In the Eastern Kulin seasonal calendar March is Iuk Eel Season. Hot winds cease and temperatures cool. The days and night are of equal length – rather than austerity, what if we heard a call to balance? If you’re anything like me, areas of: exercise, food, drinking, social connection, and work became unbalanced during COVID and boundaries between home and work, and work and rest, have blurred. How might they be redefined?
The Iuk (eels) are fat and ready to harvest as they make their way downstream to spawn at sea. On the way they change from the dark pigmentation of freshwater eels and become silver. What if some of those things that have felt ‘lost’, like access to our creative outputs have actually been maturing during this time? What procreative energy is in you, seeking to move, to be fulfilled in its purpose and becoming? What brightness emerges from your season of darkness? What does it look like to make space for this procreation through Lent?
The Binap (Manna Gum) is flowering, and the hot summer air dries it’s sugary white sap (manna) and this a good treat to eat – what have you looked forward to all this time? How sweet is it after the wait?
My second thought is that Jesus knew the road he was walking, and what was at the end of it. He walked it anyway. When we commit to choose to do something difficult, we know there’s going to be times that’s hard. When we follow our commitment maybe, in a small way, this is an act of solidarity with the path/choice Jesus walked and offers insight to his sacrifice. So, when you live on the 7th floor and give up stairs, if you’ve left your bus ticket up there then you’re going to be tempted to take the lift. When faced with a choice between as easy and a difficult path – what do we choose to walk?

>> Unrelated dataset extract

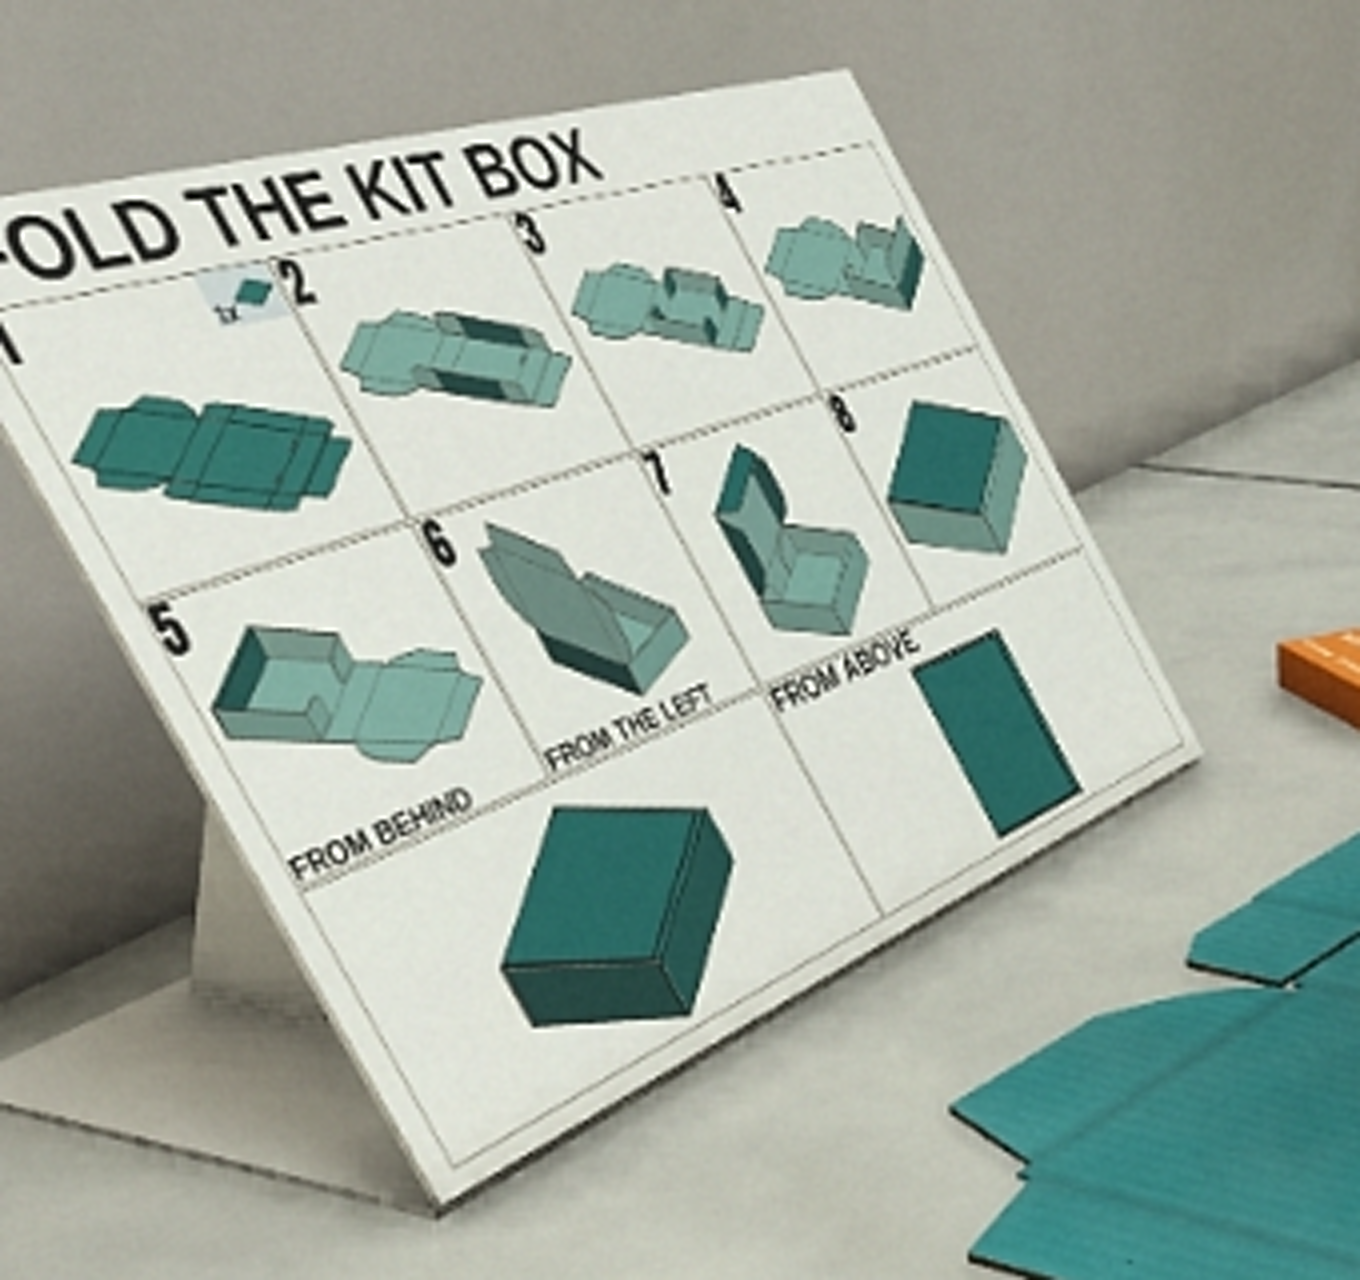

I think all of us know of relationships that broke up during lockdown. People decided to move – regionally, interstate, “home”. People changed jobs. In the crucible of limitation people had to make choices about what was most important. Decisions about what was necessary to flourish in scarcity. These decisions weren’t made lightly or easily, sometimes they were forced by circumstances outside of our control. The choice when there were no other options to choose from. Hard choices. Choices that cost us something. National Close the Gap Day and Harmony Day fall at this time of year… we reflect on the long road so far and the hard road to walk yet, what choice can we make but to keep walking? On the flip side, lockdown gave effect to many restrictions we thought couldn’t be done in the face of climate change – is the hard road that, despite our freedom, we continue to live within our restrictions of travel, working from home and shopping within 5kms?
Easter falls in April this year, when morning mists begin and nights become longer, we move into Waring Season. Wombats emerge from their burrows becoming active. Migrating birds arrive from Tasmania and male bulen-bulen (lyrebirds) display their mounds, tail feathers, and songs to attract a mate.
We know where we have been. Where are you planning on going?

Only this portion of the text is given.